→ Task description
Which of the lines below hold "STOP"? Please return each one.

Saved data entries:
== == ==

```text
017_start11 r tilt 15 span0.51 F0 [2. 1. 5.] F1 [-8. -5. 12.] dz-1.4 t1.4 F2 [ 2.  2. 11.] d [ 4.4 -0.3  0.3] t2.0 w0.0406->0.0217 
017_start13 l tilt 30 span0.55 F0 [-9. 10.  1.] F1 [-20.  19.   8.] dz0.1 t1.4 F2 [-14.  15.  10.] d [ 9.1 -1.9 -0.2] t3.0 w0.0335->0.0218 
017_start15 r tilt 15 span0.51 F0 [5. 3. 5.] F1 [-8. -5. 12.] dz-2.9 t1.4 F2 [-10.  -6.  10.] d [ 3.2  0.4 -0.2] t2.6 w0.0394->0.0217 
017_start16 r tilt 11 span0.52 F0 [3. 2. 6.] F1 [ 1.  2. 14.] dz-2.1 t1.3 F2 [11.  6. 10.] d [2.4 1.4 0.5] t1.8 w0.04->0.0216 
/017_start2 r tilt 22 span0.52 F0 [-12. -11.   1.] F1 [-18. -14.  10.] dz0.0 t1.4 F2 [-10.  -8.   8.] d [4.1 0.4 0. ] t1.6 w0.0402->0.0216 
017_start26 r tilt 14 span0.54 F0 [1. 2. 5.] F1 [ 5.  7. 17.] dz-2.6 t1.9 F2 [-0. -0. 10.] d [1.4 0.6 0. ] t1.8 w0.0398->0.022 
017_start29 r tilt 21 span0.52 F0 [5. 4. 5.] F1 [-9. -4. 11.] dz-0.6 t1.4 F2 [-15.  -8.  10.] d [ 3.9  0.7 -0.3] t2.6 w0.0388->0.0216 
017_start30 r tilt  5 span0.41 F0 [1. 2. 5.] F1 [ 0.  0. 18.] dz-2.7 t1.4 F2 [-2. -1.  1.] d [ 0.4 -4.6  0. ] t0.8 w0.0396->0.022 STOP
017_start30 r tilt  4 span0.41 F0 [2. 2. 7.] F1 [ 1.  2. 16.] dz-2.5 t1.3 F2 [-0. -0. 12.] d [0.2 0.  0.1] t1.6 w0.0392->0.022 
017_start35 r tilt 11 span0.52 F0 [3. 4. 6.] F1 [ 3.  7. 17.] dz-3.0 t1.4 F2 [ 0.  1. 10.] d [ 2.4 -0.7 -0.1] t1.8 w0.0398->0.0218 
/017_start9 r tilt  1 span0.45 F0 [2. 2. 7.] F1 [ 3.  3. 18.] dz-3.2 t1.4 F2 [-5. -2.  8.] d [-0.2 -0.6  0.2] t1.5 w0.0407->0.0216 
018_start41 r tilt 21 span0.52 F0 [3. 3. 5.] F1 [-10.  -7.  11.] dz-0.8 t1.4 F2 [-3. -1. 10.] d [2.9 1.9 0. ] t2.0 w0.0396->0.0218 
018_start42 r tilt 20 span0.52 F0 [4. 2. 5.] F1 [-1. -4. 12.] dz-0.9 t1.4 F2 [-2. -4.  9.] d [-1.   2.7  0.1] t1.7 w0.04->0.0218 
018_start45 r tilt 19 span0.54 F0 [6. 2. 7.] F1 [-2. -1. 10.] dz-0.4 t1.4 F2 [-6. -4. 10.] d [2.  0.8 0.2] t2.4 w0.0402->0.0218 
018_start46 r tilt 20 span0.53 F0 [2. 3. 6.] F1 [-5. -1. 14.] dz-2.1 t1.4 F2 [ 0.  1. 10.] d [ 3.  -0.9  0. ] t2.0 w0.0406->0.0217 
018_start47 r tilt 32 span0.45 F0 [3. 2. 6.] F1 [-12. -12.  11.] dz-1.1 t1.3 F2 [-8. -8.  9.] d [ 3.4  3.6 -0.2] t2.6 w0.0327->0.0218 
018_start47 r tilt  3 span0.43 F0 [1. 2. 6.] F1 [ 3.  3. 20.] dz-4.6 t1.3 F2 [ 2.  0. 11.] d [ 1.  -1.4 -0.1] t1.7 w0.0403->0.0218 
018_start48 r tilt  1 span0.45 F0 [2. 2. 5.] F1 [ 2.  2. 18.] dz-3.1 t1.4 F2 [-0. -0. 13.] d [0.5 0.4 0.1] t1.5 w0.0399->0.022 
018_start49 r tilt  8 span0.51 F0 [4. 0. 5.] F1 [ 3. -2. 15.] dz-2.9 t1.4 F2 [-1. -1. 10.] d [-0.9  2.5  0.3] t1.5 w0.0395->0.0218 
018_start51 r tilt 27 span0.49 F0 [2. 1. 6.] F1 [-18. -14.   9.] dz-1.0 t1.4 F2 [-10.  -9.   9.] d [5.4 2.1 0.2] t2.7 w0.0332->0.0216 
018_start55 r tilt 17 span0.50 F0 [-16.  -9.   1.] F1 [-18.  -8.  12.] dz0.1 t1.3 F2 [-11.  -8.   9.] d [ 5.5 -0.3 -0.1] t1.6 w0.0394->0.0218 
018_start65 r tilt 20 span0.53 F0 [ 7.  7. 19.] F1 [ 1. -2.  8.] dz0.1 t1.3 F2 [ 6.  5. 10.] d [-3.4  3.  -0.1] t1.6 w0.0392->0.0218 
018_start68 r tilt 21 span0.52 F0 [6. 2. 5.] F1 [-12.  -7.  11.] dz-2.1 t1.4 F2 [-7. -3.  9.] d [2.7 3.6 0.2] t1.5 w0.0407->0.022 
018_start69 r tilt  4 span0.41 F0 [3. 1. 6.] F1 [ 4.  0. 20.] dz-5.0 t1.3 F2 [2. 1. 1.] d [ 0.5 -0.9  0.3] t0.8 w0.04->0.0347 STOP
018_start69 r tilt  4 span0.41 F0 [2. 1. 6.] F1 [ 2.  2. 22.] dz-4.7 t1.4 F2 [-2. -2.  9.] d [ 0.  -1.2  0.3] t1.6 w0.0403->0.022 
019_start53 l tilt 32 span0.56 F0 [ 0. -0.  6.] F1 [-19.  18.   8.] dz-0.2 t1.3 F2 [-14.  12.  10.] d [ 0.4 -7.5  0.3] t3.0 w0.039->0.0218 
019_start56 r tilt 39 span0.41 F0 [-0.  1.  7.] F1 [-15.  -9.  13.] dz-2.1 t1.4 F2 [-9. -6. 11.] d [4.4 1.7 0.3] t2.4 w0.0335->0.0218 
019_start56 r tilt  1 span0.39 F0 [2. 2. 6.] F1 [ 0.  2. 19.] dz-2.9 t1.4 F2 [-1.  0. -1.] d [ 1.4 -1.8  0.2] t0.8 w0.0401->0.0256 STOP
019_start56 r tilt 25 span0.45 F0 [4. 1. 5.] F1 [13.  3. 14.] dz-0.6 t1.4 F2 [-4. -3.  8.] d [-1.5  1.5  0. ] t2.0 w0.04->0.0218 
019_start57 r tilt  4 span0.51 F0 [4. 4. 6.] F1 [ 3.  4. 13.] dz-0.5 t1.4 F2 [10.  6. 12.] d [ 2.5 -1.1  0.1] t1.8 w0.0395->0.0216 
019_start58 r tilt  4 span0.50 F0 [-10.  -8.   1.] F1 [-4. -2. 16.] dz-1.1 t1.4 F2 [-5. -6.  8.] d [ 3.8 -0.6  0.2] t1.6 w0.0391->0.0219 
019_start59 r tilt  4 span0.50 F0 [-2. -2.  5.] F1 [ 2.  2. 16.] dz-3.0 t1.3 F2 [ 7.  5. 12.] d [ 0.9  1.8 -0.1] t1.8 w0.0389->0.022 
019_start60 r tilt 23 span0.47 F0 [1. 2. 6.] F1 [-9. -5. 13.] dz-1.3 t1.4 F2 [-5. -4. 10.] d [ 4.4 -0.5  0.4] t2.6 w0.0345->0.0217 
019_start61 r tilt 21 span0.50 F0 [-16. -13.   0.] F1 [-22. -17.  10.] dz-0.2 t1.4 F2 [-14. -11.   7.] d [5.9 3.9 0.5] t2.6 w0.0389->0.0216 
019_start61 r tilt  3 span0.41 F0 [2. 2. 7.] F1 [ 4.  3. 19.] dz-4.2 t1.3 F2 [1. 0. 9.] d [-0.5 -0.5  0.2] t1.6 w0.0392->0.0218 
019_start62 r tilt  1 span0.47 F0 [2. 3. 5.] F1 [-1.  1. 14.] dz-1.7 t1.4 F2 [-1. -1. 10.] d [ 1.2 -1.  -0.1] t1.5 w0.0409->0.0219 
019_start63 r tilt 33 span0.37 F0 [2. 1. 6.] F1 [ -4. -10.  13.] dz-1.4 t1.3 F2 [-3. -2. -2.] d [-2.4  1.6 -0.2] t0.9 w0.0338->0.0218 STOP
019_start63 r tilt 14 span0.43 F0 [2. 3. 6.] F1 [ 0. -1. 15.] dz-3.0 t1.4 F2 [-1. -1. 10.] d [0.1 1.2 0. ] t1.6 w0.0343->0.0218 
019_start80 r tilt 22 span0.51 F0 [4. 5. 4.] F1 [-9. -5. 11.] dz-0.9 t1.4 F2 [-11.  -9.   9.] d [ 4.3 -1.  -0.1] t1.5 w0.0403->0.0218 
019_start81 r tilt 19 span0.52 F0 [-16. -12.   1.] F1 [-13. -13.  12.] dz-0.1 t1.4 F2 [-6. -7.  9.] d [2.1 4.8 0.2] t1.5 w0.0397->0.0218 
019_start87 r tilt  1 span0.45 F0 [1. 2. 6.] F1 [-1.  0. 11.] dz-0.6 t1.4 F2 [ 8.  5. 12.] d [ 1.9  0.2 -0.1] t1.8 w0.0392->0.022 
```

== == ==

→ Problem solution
017_start30 r tilt  5 span0.41 F0 [1. 2. 5.] F1 [ 0.  0. 18.] dz-2.7 t1.4 F2 [-2. -1.  1.] d [ 0.4 -4.6  0. ] t0.8 w0.0396->0.022 STOP
018_start69 r tilt  4 span0.41 F0 [3. 1. 6.] F1 [ 4.  0. 20.] dz-5.0 t1.3 F2 [2. 1. 1.] d [ 0.5 -0.9  0.3] t0.8 w0.04->0.0347 STOP
019_start56 r tilt  1 span0.39 F0 [2. 2. 6.] F1 [ 0.  2. 19.] dz-2.9 t1.4 F2 [-1.  0. -1.] d [ 1.4 -1.8  0.2] t0.8 w0.0401->0.0256 STOP
019_start63 r tilt 33 span0.37 F0 [2. 1. 6.] F1 [ -4. -10.  13.] dz-1.4 t1.3 F2 [-3. -2. -2.] d [-2.4  1.6 -0.2] t0.9 w0.0338->0.0218 STOP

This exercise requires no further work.